Tom could build splendid houses, but Maggie’s would never bear the laying on of the roof. It was always so with the things that Maggie made, and Tom said that no girls could ever make anything.
But it happened that Lucy was very clever at building; she handled the cards so lightly, and moved so gently, that Tom admired her houses as well as his own–the more readily because she had asked him to teach her. Maggie, too, would have admired Lucy’s houses if Tom had not laughed when her houses fell, and told her that she was “a stupid.”
“Don’t laugh at me, Tom!” she burst out angrily. “I’m not a stupid. I know a great many things you don’t.”
“Oh, I dare say, Miss Spitfire! I’d never be such a cross thing as you–making faces like that. Lucy doesn’t do so. I like Lucy better than you. I wish Lucy was my sister.”

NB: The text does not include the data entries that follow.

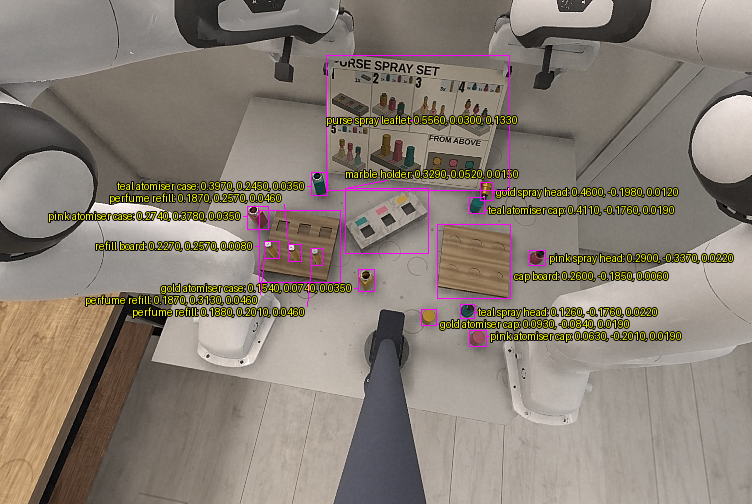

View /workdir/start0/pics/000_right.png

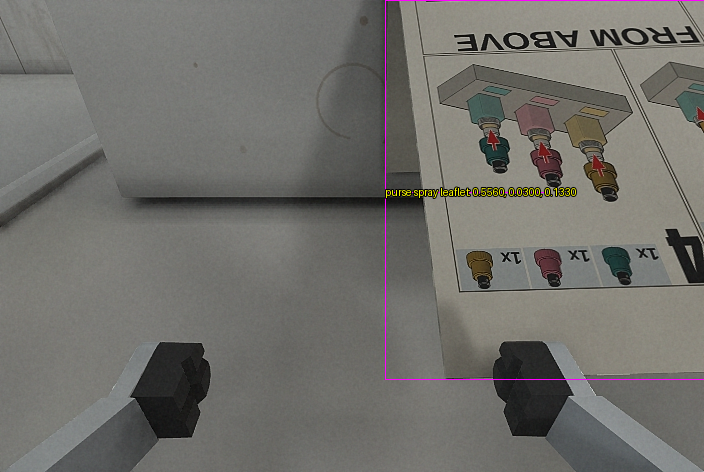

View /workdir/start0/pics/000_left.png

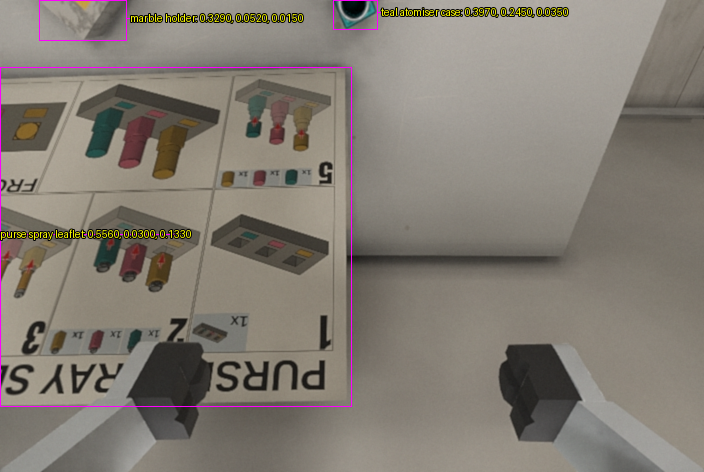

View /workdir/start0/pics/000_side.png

“Then it’s wicked and cruel of you to wish so,” said Maggie, starting up from her place on the floor and upsetting Tom’s wonderful pagoda. She really did not mean it, but appearances were against her, and Tom turned white with anger, but said nothing. He would have struck her, only he knew it was cowardly to strike a girl.
Maggie stood in dismay and terror while Tom got up from the floor and walked away. Lucy looked on mutely, like a kitten pausing from its lapping.

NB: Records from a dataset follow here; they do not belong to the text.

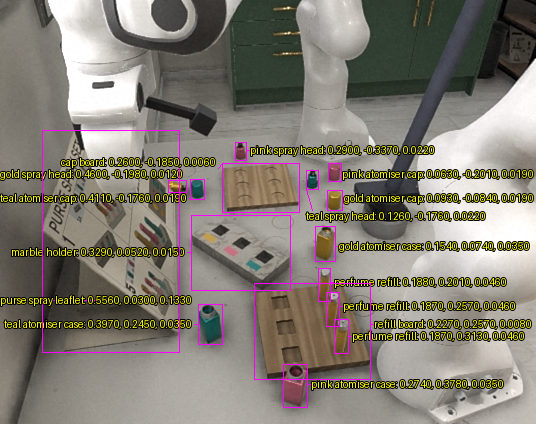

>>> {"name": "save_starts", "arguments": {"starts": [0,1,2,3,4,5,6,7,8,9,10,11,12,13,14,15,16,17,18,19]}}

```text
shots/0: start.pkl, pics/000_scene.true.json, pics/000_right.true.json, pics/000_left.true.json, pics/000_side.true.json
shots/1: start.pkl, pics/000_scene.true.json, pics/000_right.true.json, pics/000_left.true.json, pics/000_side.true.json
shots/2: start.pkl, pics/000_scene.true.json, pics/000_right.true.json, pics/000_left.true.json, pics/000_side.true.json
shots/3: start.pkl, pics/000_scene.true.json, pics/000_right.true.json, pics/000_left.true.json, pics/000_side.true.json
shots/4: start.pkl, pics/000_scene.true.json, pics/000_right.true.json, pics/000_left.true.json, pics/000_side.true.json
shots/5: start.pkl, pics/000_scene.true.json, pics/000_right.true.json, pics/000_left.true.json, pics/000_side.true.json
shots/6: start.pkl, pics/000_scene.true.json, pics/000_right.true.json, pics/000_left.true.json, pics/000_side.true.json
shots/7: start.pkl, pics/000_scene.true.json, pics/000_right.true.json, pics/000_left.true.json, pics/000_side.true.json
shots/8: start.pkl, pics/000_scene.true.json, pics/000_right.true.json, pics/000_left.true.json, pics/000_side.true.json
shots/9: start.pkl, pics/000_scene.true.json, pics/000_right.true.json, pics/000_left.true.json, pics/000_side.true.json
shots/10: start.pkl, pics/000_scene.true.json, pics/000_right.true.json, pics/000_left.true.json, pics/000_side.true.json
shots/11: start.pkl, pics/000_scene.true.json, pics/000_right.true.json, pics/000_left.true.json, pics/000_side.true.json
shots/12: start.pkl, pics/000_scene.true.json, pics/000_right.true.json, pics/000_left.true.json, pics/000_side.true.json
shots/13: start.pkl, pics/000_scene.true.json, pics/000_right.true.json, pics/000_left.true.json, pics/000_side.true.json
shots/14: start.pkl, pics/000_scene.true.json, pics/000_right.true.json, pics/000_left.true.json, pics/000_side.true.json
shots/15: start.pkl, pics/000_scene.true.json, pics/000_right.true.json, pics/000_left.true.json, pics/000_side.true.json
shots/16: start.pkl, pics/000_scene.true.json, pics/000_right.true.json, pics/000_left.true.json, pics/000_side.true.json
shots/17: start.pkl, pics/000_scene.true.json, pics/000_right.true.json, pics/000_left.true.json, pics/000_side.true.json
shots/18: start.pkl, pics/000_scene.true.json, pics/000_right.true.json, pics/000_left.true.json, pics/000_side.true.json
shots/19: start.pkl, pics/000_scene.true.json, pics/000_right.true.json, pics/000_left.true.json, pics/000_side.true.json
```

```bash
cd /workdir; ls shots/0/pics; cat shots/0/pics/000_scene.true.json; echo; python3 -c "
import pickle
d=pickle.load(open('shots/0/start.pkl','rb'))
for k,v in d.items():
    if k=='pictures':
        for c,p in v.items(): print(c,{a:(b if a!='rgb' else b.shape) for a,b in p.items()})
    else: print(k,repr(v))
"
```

“O Tom,” said Maggie at last, going half-way towards him, “I didn’t mean to knock it down–indeed, indeed, I didn’t.”
Tom took no notice of her, but took, instead, two or three hard peas out of his pocket, and shot them with his thumbnail against the window, with the object of hitting a bluebottle which was sporting in the spring sunshine.
Thus the morning had been very sad to Maggie, and when at last they set out Tom’s coldness to her all through their walk spoiled the fresh air and sunshine for her. He called Lucy to look at the half-built bird’s nest without caring to show it to Maggie, and peeled a willow switch for Lucy and himself without offering one to Maggie. Lucy had said, “Maggie, shouldn’t you like one?” but Tom was deaf.
Still, the sight of the peacock spreading his tail on the stackyard wall, just as they reached the aunt’s house, was enough to turn the mind from sadness. And this was only the beginning of beautiful sights at Garum Firs.
All the farmyard life was wonderful there–bantams, speckled and top-knotted; Friesland hens, with their feathers all turned the wrong way; Guinea-fowls that flew and screamed, and dropped their pretty-spotted feathers; pouter pigeons, and a tame magpie; nay, a goat, and a wonderful dog, half mastiff, half bull-dog, as large as a lion!
Uncle Pullet had seen the party from the window, and made haste to unbar and unchain the front door. Aunt Pullet, too, appeared at the doorway, and as soon as her sister was within hearing said, “Stop the children, Bessy; don’t let ’em come up the doorsteps. Sally’s bringing the old mat and the duster to rub their shoes.”
“You must come with me into the best room,” she went on as soon as her guests had passed the portal.
“May the children come too, sister?” inquired Mrs. Tulliver, who saw that Maggie and Lucy were looking rather eager.
“Well,” said Aunt Pullet, “it’ll perhaps be safer for the girls to come; they’ll be touching something if we leave ’em behind.”